Celebrate the birth of comprehensives

Those who seek to bring back selection and elitism betray Scotland's aspirations, says Ewan Aitken

thought I had seen all that could go wrong with a nativity play but the offering at my local parish church this year once again proved me wrong.

The play was climbing to its finale in the stable, surrounded by kings and shepherds in various versions of dressing gowns and tea towels, angels and animals in tinsel halos and floppy ears. Things had been going perfectly smoothly. Songs had been sung and words recited, little donkeys had trotted and cattle had lowed - when suddenly things stopped.

There was silence, then a commotion. Stage whispers abounded: "Where's Mary, she's on now?"

Silence again, then a hissed reply: "She's on the toilet, she had to go!"

Much laughter, then the one-liner from the back: "Well, I know Jesus came for the needy but this is ridiculous."

I went into the ministry and then into politics to serve that selfsame needy. Many teachers did the same when they chose their profession. That is why, for many, it is much more than a job; it is a vocation.

Comprehensive education was developed to ensure that everyone, including those most in need, was given fair and equal opportunities. Sadly, our collective ability to deliver those experiences has been hampered by an abuse of the freedom of information legislation, the principles of which I support completely.

It is being hampered by those who wish to use so-called evidence, allegedly only acquired through FOI requests, to "prove" through the deliberate misuse of statistics taken out of context that comprehensive education has failed.

It is an allegation that I reject absolutely. There is much more to do, and recent developments such as A Curriculum for Excellence, the removal of age and stage, and additional needs legislation are all part of that "much more to do" agenda. But the quality, standards, depth and variety of opportunity available to pupils in 21st century Scotland are light years ahead of what was on offer 30 years ago. That's a tribute to teachers, parents, pupils, and policy-makers.

The problem we face is not that these mischief-makers want to help those in need in a different way. They don't. They hate comprehensive education and they want to re-create selection, a two or even three-tier system, excluding those who have the biggest hurdles to overcome. They dress their arguments up as being about accountability, but this is a deeply ideological battle.

The solution, however, is to use the weapon they use against us, the principles behind the Freedom of Information Act. That act is based on the premise that "the more we know, the more we will understand". That, of course, assumes we are willing to analyse what we know. But, if that is a given, then the change in culture the act brings is a good one.

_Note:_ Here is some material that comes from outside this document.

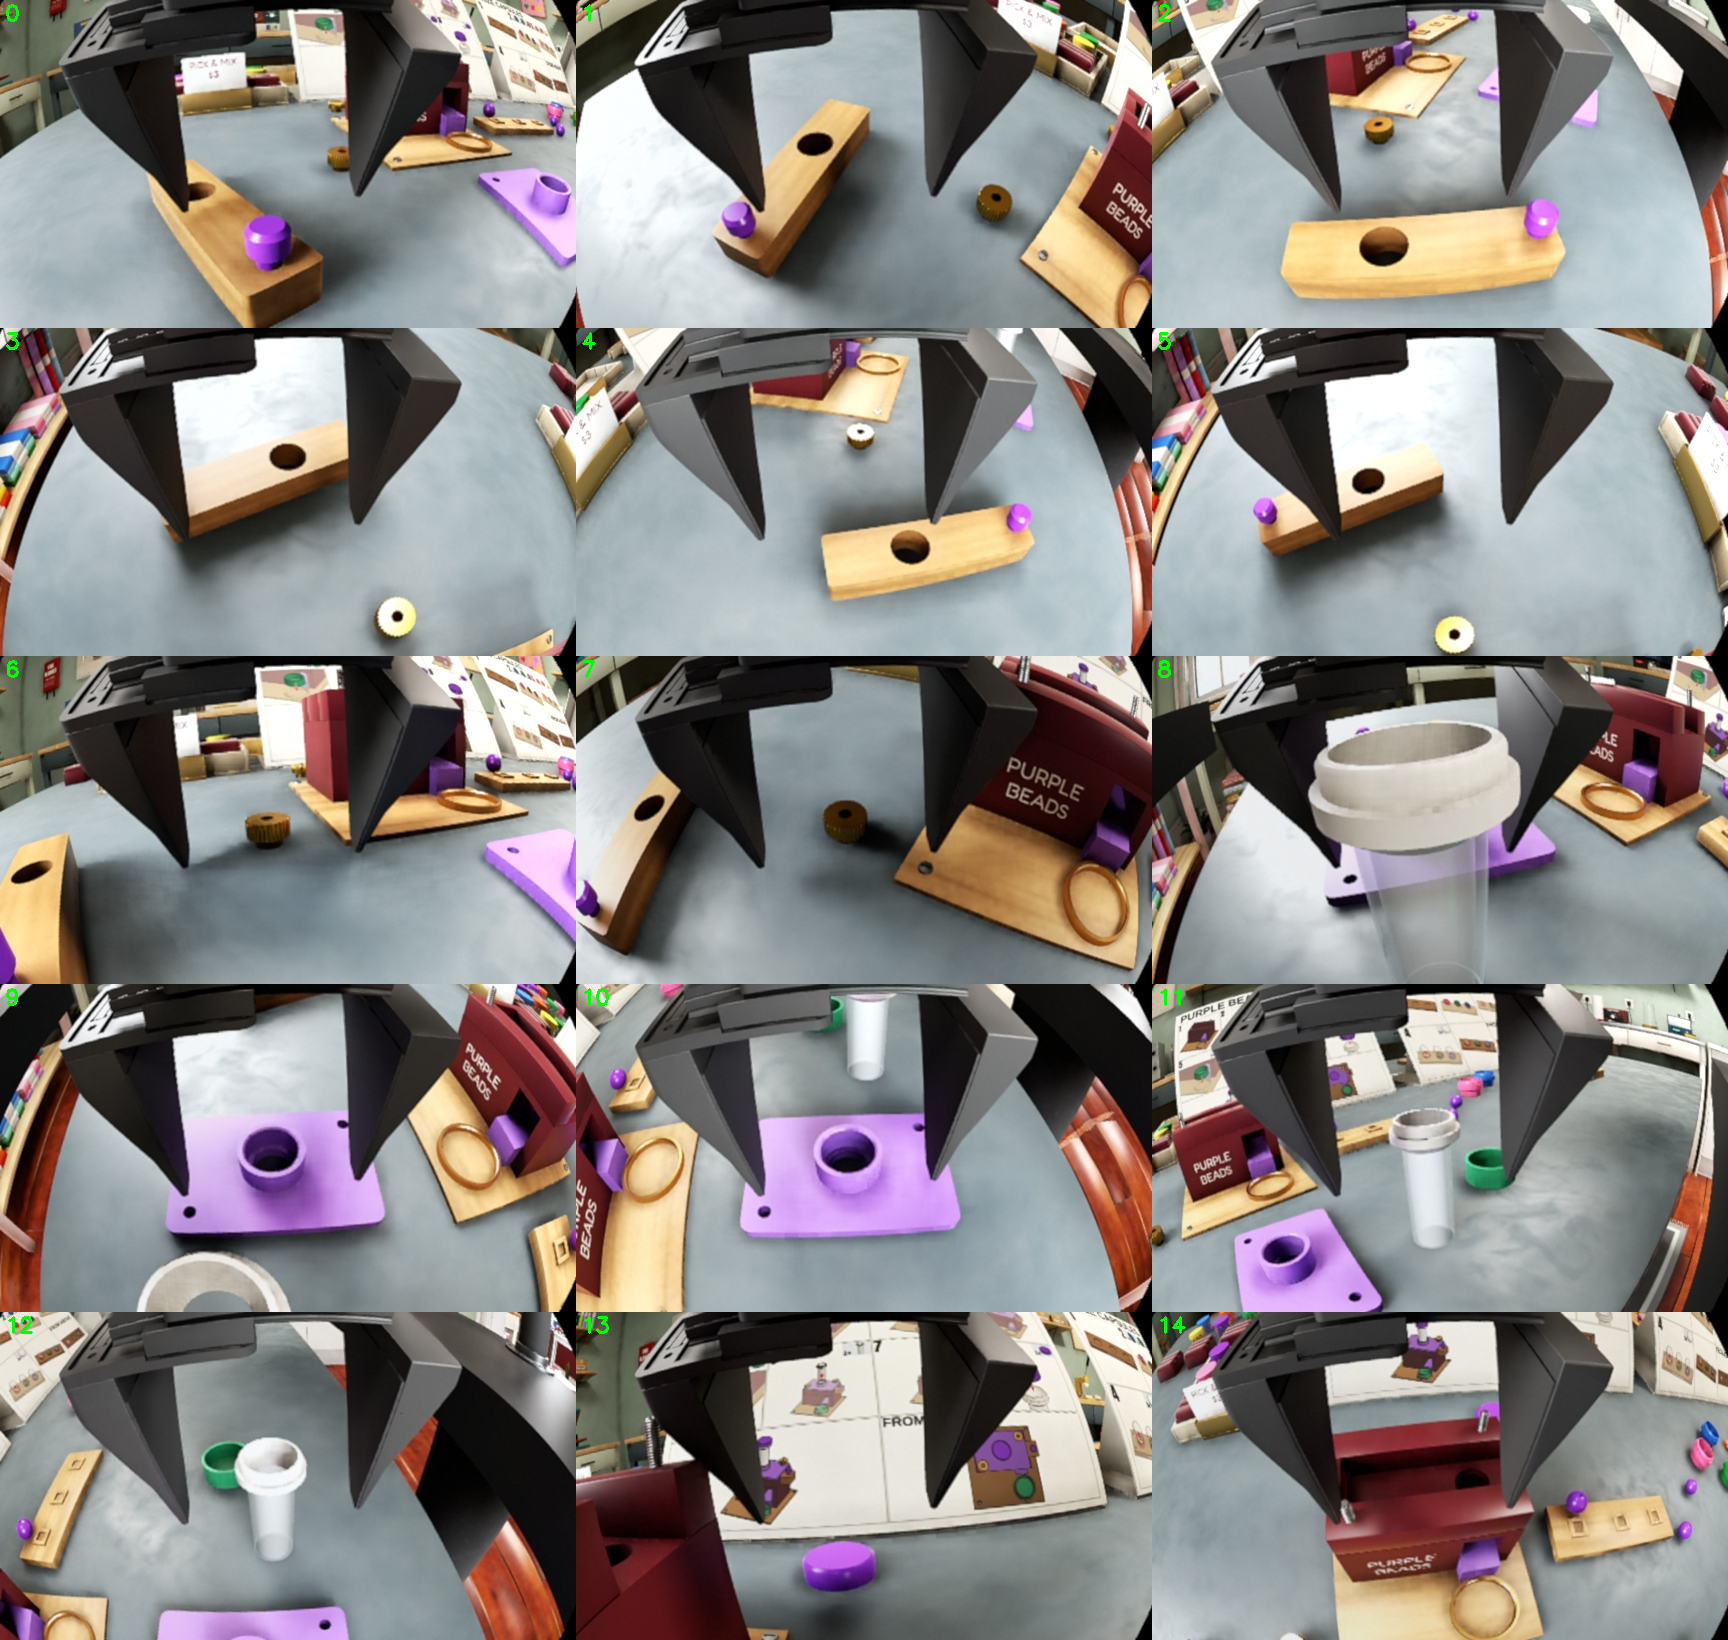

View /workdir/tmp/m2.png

All of us involved in education need to become proactive with the information we give out. Not only telling people what we are doing but also how well we are doing it. We need to think how we tell our very good story well, and not fear the Scottish cringe in doing so. Let us learn to be proud of what we have achieved and what is achieved day in and day out in schools up and down the country.

That means finding meaningful statistics that tell of pupils' progress.

This is not about one size hits all ("if you haven't got level E by S2, you're a failure"), but showing where pupils began from, where we thought they would get to and how many did. In essence, it's the product of personal learning planning.

Let me give you an example. I heard of a west coast school where five struggling pupils were given the opportunity to work with a top chef. The difference was remarkable. Eventually, the five were able to cook a restaurant meal for teachers, examiners and others to a standard unthinkable only a few months before. A target was set and the five more than achieved it.

Sadly, the qualification they received won't help that school's league table position because it wasn't a Standard grade or a Higher. But the creativity shown by that school has set these five young people up for life in a highly skilled career.

Somehow, we need to learn how to quantify those kinds of educational experiences, along with all the others we know happen across the country, and then tell the story. That is how we will deliver a high-quality experience for all young people and be free to do so without those who wish to destroy comprehensive education hampering our ability to achieve that most significant of aspirations.

Ewan Aitken is executive member for children and families on Edinburgh City Council and education spokesperson for the Convention of Scottish Local Authorities.